I really feel for you, becuase i am going through the same, as you, my 18 year old daughter has been having the same problems since she was 16,shes had all the usual blood tests,and we have gone so far down the road,but i am holding back,becuase i am hoping if she does(and i really feel she has ms) that it will stay quiet for a lot of years yet ,
my son also started with similar symptoms at the age of 18 and hes had 2 quite bad episodes, with loss of vision in his only good eye(hes blind in the other one)and not being able to stand,he went to a neuro and has had brain scans, a few years back, but hes not too bad at the moment,so for now he likes to think that he doesnt have MS,
It broke my heart in two, and still does to think they have ms,and like you i couldnt stop crying,for a long time,its so hard to know what to do for the best, but you know your children the best and you will know whether to tell them or not,
With my son, when he first started with the symptoms i pushed it to the back of my mind, and ms was never mentioned, and i thought to myself, i will wait for him to ask me, which in the end he did ask me, if i thought it might be ms,and i had been keeping it to myself for many years,( as hes 34 soon) so you can imagin what my reaction was, after keeping all the pain in for all that time.
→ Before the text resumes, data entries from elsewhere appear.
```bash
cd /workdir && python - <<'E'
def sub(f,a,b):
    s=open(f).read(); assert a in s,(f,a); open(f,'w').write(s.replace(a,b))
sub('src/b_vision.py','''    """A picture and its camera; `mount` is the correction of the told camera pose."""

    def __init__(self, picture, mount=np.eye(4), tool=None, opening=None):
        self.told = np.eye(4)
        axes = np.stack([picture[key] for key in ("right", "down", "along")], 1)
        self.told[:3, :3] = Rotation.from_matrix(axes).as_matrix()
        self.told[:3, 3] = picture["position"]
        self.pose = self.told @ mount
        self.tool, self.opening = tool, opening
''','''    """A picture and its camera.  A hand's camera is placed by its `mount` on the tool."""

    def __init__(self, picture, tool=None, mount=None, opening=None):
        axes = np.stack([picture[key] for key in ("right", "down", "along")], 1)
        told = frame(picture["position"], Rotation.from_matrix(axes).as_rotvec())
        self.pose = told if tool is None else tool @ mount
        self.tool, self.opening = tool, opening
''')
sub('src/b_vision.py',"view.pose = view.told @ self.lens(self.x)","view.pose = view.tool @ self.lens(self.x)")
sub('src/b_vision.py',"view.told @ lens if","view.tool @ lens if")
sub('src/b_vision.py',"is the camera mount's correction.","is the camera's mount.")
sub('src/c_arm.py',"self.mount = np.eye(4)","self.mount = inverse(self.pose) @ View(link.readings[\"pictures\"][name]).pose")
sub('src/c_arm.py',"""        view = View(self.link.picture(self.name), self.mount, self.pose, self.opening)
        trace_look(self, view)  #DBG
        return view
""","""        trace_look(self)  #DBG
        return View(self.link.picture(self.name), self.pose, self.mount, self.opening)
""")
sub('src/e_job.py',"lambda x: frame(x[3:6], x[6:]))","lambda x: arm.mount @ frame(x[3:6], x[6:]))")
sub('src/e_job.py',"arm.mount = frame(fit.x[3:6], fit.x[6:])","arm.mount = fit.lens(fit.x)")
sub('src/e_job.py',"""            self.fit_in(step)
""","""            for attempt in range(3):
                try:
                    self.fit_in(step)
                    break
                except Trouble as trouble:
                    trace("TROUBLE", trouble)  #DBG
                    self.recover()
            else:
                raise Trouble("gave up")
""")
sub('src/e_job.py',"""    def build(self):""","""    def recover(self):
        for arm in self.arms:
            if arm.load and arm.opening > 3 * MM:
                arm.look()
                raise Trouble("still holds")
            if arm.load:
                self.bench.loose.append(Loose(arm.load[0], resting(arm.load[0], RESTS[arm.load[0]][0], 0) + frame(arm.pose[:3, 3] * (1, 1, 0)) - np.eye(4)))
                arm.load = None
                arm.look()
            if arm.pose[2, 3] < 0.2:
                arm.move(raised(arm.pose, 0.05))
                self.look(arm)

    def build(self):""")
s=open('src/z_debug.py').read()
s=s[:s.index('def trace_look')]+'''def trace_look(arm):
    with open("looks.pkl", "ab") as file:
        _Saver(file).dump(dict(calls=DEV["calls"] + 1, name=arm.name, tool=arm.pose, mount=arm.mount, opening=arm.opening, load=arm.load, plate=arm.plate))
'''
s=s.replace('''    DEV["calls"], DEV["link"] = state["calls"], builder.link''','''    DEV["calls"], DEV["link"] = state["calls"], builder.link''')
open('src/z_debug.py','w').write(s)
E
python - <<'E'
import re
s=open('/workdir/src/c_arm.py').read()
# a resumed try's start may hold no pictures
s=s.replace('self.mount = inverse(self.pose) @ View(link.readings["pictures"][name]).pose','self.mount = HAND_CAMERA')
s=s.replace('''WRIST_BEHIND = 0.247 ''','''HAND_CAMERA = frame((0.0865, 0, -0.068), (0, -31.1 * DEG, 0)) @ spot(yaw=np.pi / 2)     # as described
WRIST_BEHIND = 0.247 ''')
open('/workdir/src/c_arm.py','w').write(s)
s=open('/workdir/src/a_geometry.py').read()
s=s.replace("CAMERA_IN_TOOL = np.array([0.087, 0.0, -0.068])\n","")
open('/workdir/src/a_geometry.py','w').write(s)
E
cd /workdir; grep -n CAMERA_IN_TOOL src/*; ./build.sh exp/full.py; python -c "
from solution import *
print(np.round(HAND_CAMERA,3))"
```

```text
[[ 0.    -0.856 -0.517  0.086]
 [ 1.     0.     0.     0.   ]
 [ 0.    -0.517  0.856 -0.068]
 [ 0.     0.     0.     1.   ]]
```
i told him i had suspected it for a long time,but didnt want to frighten him,and he understood,why i didnt tell him, i also had my own reasons too, i didnt want people to think i was being neurotic over it, when i first started showing symptoms, when i was a teenager up until my ms diagnosis,i was labeled as being neurotic by the gps,no one would ever take me seriously, until my diagnosis,and i was left feeling so frustrated with a lot of people, medics and family,so i soon learnt not to mention a lot of things,and i know when i mentioned it to my dr, when my son was going for brain scans and seeing the neuro,he thought i was just in a panic, when infact i am the most calm person in a crisis, you could imagine.
The drs say our family would be just unlucky if there was 3 of us with ms, but i know of families with more than 2 or 3 with it.
So i keep most of it to myself,which isnt easy, as you know,and pray to god that a cure will come in my childrens lifetime.